St Saviour is in the east of the island of Jersey. It borders Trinity, St Martin, Grouville, St Clement and St Helier. The south of the parish is a highly urbanised part of town, focused around Georgetown and Five Oaks. The area in the south is known as Georgetown, Plat Douet and Longueville. It is near Howard Davis Park and has a short piece of coastline, the only one in the parish.

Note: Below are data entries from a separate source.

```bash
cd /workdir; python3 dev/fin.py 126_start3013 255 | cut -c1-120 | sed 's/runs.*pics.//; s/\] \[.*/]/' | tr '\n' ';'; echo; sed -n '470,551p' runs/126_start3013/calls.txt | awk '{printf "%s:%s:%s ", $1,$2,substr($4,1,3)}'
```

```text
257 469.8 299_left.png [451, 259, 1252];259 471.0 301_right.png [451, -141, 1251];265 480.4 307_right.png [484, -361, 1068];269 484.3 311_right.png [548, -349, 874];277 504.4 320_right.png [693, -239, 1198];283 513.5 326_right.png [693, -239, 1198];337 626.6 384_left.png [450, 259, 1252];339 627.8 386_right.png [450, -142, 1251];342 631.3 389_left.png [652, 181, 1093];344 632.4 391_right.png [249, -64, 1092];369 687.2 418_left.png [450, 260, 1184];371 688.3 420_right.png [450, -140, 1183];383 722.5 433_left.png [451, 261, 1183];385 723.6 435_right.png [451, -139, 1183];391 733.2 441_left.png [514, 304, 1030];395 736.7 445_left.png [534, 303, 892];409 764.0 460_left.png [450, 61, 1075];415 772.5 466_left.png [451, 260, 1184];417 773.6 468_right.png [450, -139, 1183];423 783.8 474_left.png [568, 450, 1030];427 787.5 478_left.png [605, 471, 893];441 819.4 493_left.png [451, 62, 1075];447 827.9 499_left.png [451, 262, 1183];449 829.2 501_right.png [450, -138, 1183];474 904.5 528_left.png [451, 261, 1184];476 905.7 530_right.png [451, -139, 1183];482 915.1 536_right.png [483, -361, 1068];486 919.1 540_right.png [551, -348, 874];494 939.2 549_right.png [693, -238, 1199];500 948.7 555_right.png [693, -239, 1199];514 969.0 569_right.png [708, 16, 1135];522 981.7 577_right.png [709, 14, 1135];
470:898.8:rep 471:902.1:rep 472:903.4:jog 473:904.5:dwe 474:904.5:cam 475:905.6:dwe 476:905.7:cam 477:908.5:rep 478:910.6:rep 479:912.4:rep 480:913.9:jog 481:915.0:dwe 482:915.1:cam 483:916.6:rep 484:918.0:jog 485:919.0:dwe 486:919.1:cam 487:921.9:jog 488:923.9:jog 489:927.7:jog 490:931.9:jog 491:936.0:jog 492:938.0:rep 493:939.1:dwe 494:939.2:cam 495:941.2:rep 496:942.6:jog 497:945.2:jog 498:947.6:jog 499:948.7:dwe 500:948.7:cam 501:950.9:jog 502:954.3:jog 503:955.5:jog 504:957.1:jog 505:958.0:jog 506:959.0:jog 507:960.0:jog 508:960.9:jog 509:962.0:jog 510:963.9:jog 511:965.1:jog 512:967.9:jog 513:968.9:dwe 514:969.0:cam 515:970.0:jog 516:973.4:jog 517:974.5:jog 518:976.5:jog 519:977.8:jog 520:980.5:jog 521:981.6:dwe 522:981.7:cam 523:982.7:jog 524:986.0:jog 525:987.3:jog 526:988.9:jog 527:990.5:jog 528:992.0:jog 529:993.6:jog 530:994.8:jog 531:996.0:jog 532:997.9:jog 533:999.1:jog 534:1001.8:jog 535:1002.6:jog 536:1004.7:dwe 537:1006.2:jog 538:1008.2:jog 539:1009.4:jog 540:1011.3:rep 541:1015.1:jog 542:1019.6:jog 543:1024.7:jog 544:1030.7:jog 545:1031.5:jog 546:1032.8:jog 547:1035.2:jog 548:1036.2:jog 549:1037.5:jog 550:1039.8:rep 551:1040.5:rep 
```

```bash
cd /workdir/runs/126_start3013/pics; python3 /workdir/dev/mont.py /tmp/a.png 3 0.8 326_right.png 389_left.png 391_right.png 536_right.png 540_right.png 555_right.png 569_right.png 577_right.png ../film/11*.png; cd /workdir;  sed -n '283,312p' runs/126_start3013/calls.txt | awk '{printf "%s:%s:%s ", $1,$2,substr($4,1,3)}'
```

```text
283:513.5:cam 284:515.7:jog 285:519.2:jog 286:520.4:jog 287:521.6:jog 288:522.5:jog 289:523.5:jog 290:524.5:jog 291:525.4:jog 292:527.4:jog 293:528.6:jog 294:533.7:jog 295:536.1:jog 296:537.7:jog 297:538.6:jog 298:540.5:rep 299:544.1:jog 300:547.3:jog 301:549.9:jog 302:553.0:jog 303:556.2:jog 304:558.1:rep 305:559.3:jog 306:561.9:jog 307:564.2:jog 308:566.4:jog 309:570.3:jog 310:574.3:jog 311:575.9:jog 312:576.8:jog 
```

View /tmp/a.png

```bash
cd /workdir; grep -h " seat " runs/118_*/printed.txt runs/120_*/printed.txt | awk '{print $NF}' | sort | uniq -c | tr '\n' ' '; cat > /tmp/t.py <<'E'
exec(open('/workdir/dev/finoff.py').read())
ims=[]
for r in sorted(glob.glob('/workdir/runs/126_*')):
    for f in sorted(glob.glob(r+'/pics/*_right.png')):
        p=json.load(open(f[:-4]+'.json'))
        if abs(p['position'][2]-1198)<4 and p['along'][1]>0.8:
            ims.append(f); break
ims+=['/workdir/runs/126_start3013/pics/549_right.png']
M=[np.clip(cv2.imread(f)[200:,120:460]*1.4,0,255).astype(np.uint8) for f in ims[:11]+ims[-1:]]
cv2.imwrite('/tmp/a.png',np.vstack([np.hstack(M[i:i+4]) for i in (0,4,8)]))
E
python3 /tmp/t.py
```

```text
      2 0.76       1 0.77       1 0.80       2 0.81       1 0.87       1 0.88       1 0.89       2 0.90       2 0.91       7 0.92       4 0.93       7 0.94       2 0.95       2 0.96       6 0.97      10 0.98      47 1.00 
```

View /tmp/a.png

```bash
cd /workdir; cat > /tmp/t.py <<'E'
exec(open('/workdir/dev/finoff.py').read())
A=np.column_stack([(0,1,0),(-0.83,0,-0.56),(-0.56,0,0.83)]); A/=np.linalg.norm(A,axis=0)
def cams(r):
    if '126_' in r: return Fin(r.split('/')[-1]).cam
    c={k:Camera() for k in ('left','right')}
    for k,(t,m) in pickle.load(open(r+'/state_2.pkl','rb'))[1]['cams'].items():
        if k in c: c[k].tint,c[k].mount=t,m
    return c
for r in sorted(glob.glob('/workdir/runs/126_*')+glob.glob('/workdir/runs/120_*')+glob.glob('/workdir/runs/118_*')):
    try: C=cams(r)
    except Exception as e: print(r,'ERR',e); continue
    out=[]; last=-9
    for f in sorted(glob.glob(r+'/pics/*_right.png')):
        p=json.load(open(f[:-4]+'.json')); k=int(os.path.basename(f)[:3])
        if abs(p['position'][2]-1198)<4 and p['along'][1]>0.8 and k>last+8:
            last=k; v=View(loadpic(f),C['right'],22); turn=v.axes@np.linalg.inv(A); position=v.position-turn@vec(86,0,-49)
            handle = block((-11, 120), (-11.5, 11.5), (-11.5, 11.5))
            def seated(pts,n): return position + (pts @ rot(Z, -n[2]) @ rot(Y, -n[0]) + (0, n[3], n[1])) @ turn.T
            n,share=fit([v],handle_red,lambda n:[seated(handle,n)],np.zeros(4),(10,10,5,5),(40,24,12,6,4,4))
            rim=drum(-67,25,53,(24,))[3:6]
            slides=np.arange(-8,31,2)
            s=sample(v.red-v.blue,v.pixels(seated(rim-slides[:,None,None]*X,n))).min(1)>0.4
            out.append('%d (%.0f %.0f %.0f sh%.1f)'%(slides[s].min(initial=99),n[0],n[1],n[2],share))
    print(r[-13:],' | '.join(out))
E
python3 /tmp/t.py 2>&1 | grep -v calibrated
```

It is also home to the Rue des Près Trading Estate. The Five Oaks area is home to many schools and suburban housing for St Helier. The remainder of the parish is largely rural, save for a few small developments such as Maufant Village (split between St Saviour and St Martin) and the houses near Queen's Valley Reservoir. The Grands Vaux reservoir runs along the border of St Saviour and St Helier.

In terms of transport, the parish has many main roads that run through the parish to connect to other parishes, such as La Grande Route de St Martin and Longueville Road. Part of the St Helier Ring Road is located within St Saviour. The parish does not have any green lanes. The parish's Connétable Sadie Le Sueur-Rennard said 'I can't see where we would have a green lane', although the parish has a large number of lanes (including lanes that border green lanes in St Martin).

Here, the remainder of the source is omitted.